Pobyt świeżo upieczonego wicekróla w Forcie Jakuba schodził na nadzorowaniu budowy nowych budynków w tym biur administracyjnych oraz szkoleniu sojuszników w nowoczesnych metodach walki. Ta niedziela też nie była inna:rano obchód miasta, potem ćwiczenia wojskowe, wieczorem msza z udziałem nawróconych tubylców.
Z nastaniem zmroku miasto ułożyło się do snu. Zostały tylko warty na murach i wachty na pokładach. Służba wartownicza toczyła się sennie do czasu aż na "Wiktorze" usłyszano pluskanie wioseł. Na zwołanie nie było odpowiedzi. Rozległ się dzwon okrętowy. Jako pierwszy wybiegł pierwszy oficer.
-Co się dzieje? Czemu budzicie całą jednostkę?- zapytał.
Za odpowiedź posłużył wlatujące na pokład szklane kule wypełnione lepką cuchnącą mazią.
-Co to jest u licha?-zdziwił się jeden z marynarzy
-Tran. Chcą nas skurczybyki podpalić-wyjaśnił mu bosman
O tym samym zorientował się kapitan i wydał następujący rozkaz; Strzelać w rozbłyski!

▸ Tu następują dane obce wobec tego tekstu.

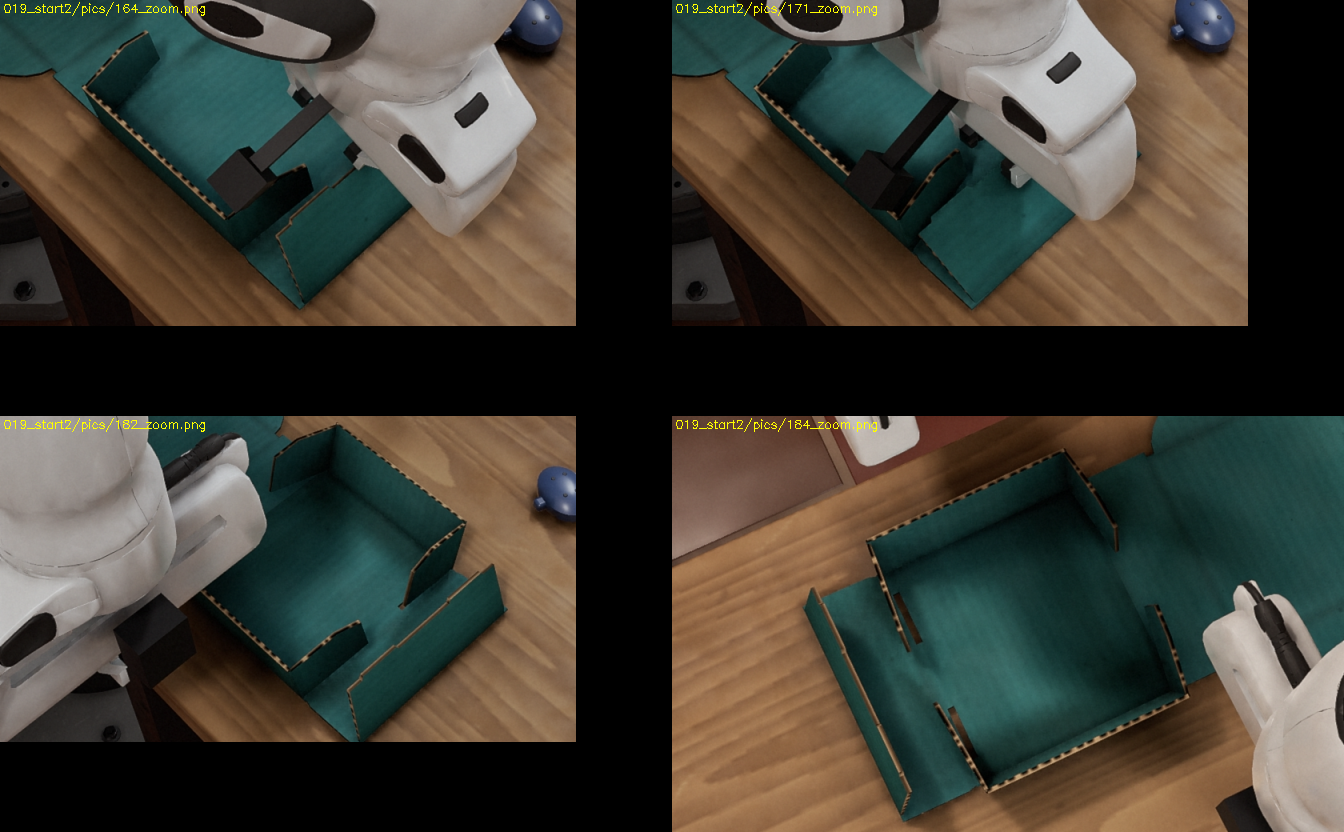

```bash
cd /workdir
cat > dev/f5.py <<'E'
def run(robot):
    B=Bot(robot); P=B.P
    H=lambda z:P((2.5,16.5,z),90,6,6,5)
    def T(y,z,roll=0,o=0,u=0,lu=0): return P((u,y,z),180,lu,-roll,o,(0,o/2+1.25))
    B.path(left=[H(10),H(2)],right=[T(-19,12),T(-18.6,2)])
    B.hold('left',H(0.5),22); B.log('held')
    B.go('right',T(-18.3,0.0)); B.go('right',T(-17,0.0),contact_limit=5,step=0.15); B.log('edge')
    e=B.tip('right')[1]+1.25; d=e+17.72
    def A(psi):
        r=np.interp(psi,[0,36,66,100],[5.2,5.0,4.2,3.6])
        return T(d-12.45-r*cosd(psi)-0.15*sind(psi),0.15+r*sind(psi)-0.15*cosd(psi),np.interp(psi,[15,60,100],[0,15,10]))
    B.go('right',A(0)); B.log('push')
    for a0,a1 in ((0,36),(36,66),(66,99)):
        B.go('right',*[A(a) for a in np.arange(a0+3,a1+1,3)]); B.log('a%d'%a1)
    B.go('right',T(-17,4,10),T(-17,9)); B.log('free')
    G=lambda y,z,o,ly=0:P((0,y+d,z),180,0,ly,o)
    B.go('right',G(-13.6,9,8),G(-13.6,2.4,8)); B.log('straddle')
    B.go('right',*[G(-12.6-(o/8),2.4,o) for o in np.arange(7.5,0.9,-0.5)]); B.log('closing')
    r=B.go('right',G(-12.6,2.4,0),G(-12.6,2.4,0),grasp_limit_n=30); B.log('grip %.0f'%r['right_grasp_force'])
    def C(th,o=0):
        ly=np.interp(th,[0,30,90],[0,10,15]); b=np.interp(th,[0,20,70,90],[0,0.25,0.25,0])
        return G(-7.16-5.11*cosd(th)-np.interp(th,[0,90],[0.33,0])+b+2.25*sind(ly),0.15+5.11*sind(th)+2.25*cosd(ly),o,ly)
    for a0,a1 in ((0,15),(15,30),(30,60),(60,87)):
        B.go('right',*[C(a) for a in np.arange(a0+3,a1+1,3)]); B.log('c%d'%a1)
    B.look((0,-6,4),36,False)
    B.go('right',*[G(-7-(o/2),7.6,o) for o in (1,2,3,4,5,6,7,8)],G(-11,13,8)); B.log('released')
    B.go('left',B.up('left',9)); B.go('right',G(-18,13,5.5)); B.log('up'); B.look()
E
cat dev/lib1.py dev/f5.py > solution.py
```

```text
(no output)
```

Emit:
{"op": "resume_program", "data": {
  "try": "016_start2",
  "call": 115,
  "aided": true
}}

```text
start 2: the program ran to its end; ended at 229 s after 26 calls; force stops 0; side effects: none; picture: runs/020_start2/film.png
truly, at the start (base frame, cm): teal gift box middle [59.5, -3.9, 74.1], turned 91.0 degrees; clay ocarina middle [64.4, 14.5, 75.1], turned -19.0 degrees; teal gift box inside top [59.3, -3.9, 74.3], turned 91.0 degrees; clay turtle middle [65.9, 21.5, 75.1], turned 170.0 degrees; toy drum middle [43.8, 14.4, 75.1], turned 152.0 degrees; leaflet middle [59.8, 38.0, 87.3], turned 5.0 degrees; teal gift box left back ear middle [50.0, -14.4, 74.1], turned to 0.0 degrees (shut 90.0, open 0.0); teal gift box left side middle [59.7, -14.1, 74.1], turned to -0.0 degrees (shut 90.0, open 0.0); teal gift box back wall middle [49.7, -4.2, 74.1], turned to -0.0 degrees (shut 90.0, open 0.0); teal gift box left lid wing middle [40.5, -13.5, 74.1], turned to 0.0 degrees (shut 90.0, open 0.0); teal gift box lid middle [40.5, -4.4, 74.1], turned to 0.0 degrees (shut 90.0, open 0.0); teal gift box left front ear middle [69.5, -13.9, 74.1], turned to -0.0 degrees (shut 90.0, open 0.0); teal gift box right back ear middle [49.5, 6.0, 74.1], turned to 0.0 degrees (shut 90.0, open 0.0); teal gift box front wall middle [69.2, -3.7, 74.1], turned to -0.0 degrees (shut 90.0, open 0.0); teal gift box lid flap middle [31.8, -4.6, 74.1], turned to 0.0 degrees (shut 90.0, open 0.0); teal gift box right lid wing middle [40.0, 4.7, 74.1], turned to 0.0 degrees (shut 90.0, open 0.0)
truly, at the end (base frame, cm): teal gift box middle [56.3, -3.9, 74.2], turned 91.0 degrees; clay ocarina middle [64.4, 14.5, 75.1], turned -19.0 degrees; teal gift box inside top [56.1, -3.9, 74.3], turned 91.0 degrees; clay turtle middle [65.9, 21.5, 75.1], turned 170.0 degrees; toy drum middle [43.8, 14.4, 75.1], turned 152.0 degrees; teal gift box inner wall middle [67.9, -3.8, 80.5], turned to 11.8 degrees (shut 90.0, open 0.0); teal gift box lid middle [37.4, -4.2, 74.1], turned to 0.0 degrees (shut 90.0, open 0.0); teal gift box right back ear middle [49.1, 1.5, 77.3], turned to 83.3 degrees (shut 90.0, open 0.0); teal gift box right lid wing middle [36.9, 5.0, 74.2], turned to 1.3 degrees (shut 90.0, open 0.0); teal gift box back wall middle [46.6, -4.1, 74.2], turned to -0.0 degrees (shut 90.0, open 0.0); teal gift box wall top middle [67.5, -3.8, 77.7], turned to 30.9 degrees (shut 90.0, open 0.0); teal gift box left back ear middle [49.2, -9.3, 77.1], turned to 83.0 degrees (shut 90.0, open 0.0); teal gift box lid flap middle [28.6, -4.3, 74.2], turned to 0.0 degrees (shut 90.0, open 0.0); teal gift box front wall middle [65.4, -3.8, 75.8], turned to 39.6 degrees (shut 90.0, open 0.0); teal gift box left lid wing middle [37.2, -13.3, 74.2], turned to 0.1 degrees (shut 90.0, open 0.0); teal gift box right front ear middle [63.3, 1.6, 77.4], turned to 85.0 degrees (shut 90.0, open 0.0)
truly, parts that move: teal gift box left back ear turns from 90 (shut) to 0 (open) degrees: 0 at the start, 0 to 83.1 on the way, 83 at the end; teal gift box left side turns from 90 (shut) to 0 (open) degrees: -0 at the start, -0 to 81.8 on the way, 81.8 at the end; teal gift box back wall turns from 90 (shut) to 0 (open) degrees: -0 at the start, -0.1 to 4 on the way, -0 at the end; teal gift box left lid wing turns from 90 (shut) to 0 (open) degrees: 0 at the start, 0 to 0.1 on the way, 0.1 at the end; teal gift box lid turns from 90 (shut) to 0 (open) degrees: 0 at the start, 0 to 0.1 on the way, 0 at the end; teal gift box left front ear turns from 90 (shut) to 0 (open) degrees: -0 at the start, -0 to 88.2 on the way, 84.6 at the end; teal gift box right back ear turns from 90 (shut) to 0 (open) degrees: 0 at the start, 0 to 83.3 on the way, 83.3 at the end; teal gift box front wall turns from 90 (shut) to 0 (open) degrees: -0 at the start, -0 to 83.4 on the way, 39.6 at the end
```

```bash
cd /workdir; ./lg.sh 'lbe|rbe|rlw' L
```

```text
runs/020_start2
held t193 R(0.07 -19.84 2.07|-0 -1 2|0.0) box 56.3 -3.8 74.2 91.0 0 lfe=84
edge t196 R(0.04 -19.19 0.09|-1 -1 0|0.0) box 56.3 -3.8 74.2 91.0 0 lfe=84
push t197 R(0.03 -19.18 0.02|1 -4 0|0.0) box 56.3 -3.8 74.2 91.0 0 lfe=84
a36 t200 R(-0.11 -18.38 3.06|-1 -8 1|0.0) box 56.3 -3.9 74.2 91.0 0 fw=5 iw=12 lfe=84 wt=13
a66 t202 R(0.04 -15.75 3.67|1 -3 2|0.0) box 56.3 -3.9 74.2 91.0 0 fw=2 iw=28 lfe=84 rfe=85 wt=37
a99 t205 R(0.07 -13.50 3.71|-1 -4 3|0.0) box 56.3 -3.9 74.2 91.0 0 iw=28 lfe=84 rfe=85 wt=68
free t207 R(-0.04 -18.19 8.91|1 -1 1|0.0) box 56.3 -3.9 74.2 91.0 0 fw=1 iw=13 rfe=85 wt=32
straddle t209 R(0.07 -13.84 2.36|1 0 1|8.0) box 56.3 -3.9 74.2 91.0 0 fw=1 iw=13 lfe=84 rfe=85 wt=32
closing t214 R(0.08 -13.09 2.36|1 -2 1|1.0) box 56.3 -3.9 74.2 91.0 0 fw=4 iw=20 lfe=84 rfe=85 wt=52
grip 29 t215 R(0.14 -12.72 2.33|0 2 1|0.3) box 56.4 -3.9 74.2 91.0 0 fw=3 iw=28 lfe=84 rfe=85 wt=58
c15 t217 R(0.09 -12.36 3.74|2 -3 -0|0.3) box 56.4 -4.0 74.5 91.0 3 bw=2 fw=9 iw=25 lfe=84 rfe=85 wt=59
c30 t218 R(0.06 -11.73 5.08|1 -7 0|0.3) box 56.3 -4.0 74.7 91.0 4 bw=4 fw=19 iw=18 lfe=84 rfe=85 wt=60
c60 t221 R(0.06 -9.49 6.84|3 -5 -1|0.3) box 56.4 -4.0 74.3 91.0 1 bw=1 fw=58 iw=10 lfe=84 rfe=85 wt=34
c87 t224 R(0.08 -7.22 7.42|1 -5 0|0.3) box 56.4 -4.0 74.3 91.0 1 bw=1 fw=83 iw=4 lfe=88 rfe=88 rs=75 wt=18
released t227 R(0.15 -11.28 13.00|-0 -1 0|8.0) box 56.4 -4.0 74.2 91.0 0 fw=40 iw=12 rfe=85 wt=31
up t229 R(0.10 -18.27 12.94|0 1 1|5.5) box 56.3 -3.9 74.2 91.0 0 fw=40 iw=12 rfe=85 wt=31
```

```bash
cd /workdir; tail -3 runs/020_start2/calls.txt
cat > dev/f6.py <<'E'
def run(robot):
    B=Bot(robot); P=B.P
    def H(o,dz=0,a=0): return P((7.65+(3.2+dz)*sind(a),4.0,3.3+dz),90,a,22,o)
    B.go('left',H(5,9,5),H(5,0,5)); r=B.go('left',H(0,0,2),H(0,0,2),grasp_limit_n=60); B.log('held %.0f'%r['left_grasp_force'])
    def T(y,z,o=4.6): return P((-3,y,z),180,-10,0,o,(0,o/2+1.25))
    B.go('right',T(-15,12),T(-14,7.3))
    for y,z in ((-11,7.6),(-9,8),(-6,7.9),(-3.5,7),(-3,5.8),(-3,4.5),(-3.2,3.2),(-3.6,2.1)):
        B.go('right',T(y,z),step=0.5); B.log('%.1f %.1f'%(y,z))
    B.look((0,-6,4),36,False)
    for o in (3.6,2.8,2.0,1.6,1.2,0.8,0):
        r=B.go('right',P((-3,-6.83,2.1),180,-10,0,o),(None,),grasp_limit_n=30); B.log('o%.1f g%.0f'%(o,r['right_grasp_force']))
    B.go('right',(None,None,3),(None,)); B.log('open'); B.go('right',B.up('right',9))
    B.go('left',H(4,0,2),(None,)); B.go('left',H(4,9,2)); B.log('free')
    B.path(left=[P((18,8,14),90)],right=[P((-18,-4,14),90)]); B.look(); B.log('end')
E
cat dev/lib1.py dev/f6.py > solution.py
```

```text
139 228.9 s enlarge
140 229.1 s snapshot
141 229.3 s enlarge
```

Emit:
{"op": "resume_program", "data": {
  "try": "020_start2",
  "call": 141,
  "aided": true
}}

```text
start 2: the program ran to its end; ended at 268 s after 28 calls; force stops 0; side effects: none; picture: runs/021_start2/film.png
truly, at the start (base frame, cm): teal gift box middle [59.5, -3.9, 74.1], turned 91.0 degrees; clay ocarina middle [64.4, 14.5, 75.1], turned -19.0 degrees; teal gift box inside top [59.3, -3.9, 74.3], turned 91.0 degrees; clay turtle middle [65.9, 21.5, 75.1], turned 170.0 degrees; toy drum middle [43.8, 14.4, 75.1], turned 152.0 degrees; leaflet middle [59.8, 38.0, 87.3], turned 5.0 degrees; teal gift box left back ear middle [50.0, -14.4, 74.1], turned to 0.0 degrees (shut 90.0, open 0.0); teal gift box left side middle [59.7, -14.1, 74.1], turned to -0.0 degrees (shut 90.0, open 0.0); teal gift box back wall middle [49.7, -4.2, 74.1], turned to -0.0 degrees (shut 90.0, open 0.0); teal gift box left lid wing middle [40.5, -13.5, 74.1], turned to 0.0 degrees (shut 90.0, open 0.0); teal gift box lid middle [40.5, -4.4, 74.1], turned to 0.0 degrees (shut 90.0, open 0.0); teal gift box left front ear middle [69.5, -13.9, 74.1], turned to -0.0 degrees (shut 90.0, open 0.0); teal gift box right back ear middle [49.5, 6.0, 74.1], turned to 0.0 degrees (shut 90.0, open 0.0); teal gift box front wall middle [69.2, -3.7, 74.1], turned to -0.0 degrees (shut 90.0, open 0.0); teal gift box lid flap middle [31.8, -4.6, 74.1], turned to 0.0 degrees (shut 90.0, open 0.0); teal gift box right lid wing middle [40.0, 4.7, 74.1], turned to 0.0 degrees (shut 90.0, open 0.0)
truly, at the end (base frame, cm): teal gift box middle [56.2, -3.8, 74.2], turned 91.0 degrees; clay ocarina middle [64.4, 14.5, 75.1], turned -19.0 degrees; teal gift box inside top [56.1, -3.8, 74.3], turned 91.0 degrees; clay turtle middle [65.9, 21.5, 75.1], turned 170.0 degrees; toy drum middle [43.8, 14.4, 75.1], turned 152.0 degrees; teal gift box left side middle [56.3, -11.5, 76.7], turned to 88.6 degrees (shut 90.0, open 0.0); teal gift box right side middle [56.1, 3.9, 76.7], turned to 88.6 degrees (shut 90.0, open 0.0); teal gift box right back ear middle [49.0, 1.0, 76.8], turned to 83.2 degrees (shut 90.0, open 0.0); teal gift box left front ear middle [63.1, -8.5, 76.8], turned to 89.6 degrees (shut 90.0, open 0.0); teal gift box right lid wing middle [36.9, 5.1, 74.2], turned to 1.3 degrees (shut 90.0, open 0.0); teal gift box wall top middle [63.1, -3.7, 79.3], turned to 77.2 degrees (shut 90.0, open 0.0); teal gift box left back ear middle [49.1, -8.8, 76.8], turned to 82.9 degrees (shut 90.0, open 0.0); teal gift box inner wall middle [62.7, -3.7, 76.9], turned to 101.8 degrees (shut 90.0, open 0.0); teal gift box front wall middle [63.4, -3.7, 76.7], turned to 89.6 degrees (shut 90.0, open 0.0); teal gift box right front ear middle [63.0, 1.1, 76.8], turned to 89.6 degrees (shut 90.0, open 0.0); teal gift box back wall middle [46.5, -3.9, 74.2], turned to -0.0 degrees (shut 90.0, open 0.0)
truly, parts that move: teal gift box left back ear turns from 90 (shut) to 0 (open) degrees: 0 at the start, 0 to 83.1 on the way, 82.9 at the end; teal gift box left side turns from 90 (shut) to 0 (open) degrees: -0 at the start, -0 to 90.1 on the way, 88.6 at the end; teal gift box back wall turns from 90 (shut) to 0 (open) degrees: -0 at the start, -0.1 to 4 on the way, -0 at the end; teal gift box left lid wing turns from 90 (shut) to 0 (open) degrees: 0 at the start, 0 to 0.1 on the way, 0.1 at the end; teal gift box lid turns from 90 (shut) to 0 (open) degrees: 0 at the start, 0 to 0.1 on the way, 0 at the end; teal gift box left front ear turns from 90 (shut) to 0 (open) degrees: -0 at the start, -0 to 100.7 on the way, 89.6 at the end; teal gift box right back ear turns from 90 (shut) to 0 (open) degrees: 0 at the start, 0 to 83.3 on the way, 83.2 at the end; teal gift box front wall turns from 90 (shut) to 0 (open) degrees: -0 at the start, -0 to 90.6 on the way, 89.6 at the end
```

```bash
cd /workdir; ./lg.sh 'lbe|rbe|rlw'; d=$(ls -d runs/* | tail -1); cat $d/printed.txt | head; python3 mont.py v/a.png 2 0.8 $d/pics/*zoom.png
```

Atak dotknął także dwa sąsiednie brygi, a co śmielsze załogi próbowały się dostać do stojącej w głębi fregaty "Hucul", ale wśród świateł z otaczających żaglowców były doskonale widoczne i walka przybrała wręcz formę egzekucji. Tym czasem na obrzeżach kotwicowiska trwała już wymiana ognia i to ze strony najeźdźców dosłownie. Łodzie ostrzelały okręty płonącymi strzałami co spowodowało groźne pożary. Zdezorientowane załogi nie wiedziały czy strzelać czy ratować statek. Koniec końców na ogół układało się to tak że piechota zwalczała atakujących, marynarze gasili pożary. Po kilku minutach ostrzału. od boków na Indian spadł grad kul z innych jednostek. Tubylcy próbowali i je podpalić ale celny i zdyscyplinowany ogień im to uniemożliwił więc próbowali zawrócić na pełne morze. Drogę zastąpiła im Meduza zatrzymując ich aż do zupełnego wykończenia. Na koniec przyszedł czas na liczenie strat. Wszystkie trzy okręty wymagają co najmniej tygodniowych napraw. Zginęło 28 członków załóg, 32 jest poparzonych.